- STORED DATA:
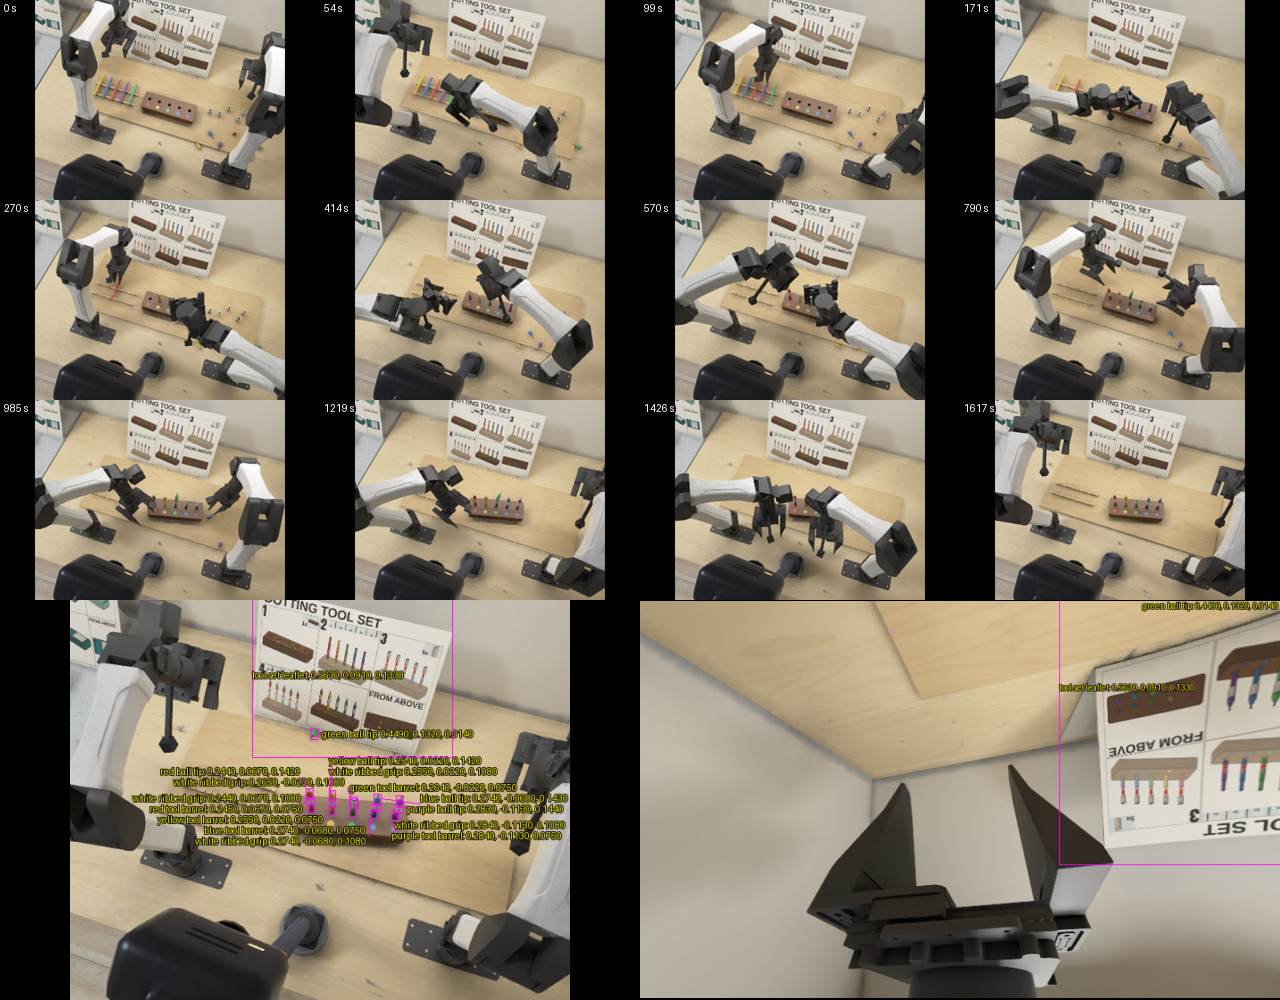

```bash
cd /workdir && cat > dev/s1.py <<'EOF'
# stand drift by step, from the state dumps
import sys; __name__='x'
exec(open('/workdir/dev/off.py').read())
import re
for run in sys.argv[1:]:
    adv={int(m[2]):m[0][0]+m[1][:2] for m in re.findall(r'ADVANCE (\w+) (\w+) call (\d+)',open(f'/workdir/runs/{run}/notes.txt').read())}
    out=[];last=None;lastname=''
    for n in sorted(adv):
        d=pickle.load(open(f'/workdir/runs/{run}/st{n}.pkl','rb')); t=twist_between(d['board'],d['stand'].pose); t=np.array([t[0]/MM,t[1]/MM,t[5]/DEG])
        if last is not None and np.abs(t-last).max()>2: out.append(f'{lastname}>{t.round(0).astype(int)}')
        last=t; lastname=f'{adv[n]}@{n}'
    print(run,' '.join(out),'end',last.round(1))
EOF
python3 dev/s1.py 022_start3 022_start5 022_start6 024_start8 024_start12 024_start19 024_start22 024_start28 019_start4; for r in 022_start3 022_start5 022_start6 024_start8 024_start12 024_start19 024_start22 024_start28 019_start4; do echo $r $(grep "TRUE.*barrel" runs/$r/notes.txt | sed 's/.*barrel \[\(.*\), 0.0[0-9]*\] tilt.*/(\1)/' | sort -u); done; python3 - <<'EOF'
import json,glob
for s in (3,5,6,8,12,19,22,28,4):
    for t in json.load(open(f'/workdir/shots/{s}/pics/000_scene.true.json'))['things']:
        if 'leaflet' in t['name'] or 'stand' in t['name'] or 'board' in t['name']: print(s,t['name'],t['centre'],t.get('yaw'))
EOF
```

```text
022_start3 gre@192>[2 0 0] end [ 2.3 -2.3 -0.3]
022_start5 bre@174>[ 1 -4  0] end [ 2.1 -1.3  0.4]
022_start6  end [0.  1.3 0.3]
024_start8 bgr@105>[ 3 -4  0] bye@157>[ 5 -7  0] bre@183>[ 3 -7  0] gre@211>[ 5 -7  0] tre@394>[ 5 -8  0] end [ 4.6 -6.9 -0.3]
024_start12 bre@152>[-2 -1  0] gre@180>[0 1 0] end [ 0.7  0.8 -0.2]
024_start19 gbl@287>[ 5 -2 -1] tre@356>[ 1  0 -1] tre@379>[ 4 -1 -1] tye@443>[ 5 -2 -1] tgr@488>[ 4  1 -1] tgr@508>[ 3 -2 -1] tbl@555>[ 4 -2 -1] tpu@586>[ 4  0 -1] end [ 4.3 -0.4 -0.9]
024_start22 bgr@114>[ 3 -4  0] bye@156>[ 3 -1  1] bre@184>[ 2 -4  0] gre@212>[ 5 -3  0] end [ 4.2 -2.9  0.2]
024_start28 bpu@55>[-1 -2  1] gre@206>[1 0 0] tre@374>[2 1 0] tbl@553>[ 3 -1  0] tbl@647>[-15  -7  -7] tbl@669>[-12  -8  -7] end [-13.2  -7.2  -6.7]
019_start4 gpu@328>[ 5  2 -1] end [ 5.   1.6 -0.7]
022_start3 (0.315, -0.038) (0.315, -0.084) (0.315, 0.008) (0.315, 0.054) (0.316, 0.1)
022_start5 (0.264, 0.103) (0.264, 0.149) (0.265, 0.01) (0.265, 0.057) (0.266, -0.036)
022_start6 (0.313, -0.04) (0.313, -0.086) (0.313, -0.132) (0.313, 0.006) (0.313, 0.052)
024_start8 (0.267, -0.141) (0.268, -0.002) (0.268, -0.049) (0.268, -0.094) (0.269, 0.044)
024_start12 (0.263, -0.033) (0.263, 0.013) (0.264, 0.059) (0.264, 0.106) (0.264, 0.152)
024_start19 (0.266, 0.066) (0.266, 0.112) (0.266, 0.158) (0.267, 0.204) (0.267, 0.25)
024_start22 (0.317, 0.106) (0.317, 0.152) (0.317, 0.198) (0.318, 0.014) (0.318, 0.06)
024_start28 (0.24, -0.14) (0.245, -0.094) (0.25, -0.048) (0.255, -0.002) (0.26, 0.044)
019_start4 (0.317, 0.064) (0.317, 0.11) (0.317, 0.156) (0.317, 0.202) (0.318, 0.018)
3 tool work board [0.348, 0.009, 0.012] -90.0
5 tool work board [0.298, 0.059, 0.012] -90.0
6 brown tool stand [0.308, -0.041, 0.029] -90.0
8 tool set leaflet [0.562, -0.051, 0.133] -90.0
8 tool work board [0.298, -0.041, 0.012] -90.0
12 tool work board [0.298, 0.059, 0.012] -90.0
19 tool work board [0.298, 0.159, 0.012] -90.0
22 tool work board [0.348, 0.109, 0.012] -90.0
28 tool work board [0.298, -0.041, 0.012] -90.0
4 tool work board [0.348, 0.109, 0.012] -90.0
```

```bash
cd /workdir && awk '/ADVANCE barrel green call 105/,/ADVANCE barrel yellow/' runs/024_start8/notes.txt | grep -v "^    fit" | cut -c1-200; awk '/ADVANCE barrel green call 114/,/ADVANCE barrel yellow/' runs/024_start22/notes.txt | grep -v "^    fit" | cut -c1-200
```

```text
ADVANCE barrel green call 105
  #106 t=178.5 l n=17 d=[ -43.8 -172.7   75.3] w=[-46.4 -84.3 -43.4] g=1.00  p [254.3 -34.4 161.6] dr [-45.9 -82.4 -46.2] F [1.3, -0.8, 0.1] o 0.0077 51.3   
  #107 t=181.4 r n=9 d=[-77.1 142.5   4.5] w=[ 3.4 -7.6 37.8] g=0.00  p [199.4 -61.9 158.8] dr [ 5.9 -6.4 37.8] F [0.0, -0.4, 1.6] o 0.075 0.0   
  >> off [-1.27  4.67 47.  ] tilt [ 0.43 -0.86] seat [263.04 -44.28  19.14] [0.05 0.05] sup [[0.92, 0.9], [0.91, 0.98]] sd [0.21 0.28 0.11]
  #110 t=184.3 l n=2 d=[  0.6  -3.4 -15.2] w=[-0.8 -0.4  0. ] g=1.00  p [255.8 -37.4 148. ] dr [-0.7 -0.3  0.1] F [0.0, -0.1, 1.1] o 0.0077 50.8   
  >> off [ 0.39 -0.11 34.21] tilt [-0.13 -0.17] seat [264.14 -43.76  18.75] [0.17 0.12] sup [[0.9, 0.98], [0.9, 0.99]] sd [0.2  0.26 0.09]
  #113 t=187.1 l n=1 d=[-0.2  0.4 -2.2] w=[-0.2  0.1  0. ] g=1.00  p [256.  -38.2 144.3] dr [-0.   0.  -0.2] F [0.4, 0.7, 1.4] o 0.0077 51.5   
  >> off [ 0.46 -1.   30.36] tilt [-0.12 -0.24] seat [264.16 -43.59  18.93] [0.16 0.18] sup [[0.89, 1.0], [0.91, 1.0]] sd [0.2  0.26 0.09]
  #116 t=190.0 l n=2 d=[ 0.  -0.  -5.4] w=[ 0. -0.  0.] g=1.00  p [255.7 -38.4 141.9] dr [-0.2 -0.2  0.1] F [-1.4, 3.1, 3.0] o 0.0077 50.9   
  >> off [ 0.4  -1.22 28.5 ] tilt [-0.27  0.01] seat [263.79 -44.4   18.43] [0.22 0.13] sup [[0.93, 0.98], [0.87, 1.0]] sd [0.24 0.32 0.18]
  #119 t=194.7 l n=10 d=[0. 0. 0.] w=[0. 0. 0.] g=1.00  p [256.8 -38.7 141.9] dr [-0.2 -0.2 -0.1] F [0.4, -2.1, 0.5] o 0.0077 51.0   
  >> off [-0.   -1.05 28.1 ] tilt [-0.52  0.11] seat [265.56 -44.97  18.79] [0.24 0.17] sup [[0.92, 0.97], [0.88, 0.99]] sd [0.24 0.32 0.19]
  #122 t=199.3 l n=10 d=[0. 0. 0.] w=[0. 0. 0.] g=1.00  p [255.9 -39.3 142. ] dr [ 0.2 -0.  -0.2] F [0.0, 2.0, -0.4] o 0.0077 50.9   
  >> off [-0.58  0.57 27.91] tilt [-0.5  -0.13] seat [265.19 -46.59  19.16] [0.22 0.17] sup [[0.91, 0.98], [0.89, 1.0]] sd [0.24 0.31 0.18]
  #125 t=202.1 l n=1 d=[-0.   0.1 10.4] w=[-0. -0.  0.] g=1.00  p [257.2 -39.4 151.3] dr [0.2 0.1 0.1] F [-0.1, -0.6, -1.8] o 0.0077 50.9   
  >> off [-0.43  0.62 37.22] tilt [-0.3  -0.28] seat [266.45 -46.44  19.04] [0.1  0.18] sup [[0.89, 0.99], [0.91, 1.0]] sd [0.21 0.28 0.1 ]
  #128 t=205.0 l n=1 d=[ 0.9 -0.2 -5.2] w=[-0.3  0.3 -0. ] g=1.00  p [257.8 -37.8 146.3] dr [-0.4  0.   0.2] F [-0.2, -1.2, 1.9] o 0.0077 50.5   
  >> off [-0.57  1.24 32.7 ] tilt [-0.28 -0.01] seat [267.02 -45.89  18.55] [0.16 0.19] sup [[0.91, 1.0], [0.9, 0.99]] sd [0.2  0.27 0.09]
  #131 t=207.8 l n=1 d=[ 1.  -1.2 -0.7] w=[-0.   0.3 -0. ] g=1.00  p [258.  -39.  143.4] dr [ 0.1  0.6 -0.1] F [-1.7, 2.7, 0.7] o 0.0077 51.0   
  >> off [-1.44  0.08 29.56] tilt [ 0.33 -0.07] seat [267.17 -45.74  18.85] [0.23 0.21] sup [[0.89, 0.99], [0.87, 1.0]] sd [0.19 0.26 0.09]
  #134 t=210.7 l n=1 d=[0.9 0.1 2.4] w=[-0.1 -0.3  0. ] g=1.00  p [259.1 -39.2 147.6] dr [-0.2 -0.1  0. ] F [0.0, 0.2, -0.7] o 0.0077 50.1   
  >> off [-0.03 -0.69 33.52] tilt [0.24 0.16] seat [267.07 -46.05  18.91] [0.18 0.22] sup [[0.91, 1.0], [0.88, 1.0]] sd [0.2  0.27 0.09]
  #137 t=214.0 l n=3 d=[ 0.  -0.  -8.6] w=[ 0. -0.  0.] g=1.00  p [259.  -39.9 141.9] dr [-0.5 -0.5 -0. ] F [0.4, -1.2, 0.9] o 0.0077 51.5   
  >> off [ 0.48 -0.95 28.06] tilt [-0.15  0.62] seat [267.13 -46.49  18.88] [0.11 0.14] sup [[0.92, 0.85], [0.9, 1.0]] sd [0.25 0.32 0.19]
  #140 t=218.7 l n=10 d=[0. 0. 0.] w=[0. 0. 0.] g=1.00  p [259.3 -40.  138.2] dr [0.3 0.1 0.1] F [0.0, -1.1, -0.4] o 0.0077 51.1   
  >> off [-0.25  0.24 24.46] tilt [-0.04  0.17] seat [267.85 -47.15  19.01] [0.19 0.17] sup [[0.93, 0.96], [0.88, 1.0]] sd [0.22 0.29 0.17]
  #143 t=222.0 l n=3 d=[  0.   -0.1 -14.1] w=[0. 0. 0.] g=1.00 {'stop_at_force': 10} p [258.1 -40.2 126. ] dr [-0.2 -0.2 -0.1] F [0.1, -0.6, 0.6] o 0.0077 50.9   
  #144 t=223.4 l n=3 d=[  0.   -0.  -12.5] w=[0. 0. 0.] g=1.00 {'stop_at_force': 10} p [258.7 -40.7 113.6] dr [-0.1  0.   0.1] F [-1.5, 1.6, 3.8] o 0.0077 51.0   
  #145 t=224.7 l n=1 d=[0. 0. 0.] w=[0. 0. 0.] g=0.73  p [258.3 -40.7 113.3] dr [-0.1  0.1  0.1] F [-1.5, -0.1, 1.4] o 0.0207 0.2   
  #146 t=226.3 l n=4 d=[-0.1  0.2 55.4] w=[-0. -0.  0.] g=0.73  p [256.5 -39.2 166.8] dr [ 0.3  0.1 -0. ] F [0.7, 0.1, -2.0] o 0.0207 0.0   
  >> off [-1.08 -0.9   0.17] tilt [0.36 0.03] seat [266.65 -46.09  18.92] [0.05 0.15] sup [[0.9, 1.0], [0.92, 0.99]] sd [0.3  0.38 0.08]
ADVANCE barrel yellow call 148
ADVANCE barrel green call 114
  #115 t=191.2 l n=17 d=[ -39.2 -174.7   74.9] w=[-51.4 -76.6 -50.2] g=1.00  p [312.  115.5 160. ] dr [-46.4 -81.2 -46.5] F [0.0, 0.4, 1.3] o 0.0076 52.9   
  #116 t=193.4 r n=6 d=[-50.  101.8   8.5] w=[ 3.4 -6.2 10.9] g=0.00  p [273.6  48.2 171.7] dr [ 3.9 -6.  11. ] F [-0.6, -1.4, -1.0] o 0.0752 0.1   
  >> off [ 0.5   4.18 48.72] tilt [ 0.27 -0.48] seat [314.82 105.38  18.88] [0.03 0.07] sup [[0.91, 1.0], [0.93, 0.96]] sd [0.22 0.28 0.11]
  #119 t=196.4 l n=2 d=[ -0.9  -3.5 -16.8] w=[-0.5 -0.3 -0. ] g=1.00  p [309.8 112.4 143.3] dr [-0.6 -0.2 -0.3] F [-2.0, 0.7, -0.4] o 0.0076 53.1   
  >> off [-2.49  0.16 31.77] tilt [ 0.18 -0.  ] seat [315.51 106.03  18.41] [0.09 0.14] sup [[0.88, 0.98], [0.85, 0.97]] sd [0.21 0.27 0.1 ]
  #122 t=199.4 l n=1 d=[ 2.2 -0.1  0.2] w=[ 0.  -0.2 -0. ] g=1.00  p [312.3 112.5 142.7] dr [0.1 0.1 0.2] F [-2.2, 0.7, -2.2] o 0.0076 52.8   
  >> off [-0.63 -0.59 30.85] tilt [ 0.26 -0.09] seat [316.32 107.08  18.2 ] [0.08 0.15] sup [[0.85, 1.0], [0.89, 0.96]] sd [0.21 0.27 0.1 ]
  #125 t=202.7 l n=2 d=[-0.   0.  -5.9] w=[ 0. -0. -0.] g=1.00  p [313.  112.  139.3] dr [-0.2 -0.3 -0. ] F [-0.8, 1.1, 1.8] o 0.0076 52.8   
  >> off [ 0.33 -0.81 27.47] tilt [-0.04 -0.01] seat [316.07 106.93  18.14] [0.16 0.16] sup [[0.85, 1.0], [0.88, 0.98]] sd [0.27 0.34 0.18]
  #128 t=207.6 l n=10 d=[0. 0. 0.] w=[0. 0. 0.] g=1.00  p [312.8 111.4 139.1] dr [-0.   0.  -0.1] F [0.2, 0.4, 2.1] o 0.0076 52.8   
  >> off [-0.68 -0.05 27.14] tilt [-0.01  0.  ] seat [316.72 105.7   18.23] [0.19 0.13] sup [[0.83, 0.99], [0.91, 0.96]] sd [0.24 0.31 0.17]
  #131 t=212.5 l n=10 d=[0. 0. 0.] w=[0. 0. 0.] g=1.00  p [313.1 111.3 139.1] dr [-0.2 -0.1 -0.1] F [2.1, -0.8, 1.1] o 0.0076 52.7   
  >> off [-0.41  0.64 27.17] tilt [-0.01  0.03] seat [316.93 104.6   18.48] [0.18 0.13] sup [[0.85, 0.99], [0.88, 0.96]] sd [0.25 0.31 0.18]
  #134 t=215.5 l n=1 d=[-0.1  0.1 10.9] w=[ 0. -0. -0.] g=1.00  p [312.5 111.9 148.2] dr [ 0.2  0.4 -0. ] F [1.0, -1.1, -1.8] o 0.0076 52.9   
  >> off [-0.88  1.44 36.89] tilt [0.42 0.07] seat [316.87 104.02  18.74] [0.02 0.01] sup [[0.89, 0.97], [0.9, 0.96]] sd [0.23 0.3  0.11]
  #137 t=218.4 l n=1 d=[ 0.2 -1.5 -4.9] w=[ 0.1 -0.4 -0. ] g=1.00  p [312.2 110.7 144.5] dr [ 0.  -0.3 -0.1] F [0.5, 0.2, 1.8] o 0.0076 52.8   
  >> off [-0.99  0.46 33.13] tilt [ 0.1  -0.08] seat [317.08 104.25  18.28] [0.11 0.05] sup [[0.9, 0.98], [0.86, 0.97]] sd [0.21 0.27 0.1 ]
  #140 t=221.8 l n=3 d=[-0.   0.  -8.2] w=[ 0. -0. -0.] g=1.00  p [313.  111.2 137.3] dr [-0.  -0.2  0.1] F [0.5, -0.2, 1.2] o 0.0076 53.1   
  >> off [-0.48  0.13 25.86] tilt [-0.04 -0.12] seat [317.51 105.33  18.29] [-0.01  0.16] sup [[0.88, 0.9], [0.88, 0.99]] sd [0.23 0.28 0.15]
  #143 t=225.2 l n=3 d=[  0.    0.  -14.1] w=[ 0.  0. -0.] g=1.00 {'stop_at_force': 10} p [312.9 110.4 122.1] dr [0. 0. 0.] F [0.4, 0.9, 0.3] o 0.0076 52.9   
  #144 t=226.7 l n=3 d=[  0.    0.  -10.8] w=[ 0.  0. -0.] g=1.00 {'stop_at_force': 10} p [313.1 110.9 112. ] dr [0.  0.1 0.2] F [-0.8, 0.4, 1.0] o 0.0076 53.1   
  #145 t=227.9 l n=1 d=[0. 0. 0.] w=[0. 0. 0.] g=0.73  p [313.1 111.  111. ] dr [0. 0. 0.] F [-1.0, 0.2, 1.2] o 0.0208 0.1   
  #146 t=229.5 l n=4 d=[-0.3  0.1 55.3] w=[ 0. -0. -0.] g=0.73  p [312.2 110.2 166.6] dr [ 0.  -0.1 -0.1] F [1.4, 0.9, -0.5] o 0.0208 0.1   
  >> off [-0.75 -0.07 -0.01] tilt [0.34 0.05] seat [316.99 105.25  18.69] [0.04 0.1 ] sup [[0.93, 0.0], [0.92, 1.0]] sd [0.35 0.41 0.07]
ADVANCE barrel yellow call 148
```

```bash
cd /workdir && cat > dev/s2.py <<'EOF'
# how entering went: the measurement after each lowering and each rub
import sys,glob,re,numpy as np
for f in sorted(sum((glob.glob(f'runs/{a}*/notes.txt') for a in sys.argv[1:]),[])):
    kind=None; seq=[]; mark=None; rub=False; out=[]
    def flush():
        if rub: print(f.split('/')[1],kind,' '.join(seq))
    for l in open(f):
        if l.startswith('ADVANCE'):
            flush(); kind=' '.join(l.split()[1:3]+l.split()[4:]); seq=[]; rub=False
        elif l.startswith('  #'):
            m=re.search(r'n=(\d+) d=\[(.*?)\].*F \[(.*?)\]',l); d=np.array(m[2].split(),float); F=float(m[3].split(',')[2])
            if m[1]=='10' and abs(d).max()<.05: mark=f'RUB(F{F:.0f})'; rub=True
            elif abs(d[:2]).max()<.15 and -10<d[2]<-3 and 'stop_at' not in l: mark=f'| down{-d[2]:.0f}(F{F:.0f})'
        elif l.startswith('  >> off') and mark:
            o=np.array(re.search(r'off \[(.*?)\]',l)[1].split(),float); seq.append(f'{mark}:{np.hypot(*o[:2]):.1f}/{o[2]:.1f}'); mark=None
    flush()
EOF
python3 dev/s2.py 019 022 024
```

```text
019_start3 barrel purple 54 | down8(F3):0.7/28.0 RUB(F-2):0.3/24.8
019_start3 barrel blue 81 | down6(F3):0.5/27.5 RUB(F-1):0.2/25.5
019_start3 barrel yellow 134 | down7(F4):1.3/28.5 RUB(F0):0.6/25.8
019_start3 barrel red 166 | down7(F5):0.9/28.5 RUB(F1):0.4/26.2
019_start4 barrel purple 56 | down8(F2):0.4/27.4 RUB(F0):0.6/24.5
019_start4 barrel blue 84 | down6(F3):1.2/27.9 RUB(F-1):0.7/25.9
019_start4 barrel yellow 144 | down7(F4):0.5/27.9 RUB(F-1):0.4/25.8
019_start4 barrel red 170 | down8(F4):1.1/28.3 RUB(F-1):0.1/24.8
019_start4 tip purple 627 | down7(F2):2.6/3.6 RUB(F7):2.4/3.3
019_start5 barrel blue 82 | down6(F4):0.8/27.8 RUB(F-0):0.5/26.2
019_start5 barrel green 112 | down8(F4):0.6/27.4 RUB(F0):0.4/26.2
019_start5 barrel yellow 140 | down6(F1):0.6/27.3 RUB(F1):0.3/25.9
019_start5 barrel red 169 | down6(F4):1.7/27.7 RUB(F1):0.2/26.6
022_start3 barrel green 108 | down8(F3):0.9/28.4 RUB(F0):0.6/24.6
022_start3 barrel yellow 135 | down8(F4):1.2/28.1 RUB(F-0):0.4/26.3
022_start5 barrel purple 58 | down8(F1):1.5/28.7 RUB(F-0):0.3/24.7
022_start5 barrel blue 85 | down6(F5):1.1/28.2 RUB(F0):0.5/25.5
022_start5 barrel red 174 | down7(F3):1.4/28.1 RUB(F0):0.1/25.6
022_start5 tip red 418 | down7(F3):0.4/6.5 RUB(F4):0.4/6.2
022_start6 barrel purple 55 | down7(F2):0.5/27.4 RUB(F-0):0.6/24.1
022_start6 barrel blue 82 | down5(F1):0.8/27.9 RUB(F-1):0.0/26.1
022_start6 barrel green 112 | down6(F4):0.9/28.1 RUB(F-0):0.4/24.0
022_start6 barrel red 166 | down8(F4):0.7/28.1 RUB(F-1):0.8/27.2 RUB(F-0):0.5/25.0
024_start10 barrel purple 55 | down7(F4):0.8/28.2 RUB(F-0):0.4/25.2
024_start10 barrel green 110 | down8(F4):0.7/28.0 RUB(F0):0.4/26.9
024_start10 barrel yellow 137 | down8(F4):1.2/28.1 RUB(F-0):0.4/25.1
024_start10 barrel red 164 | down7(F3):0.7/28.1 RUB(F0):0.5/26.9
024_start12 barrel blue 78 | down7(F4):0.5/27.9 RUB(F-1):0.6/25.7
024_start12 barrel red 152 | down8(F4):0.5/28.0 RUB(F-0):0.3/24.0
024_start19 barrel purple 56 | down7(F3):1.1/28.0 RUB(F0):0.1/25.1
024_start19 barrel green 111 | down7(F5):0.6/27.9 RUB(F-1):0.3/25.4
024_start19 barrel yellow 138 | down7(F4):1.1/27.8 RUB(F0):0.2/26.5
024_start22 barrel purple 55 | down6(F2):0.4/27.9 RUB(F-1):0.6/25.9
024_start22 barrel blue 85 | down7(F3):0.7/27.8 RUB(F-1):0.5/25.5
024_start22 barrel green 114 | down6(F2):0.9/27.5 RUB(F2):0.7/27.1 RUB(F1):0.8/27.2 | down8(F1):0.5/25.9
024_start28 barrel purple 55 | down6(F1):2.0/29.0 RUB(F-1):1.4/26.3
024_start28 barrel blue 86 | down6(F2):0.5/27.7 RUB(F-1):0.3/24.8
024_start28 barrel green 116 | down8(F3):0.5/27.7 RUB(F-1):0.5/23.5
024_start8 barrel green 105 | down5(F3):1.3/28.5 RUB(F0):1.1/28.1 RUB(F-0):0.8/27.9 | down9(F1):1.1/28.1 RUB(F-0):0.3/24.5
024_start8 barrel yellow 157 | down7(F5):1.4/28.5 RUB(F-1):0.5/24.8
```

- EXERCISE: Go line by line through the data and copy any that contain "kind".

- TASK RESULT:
    kind=None; seq=[]; mark=None; rub=False; out=[]
        if rub: print(f.split('/')[1],kind,' '.join(seq))
            flush(); kind=' '.join(l.split()[1:3]+l.split()[4:]); seq=[]; rub=False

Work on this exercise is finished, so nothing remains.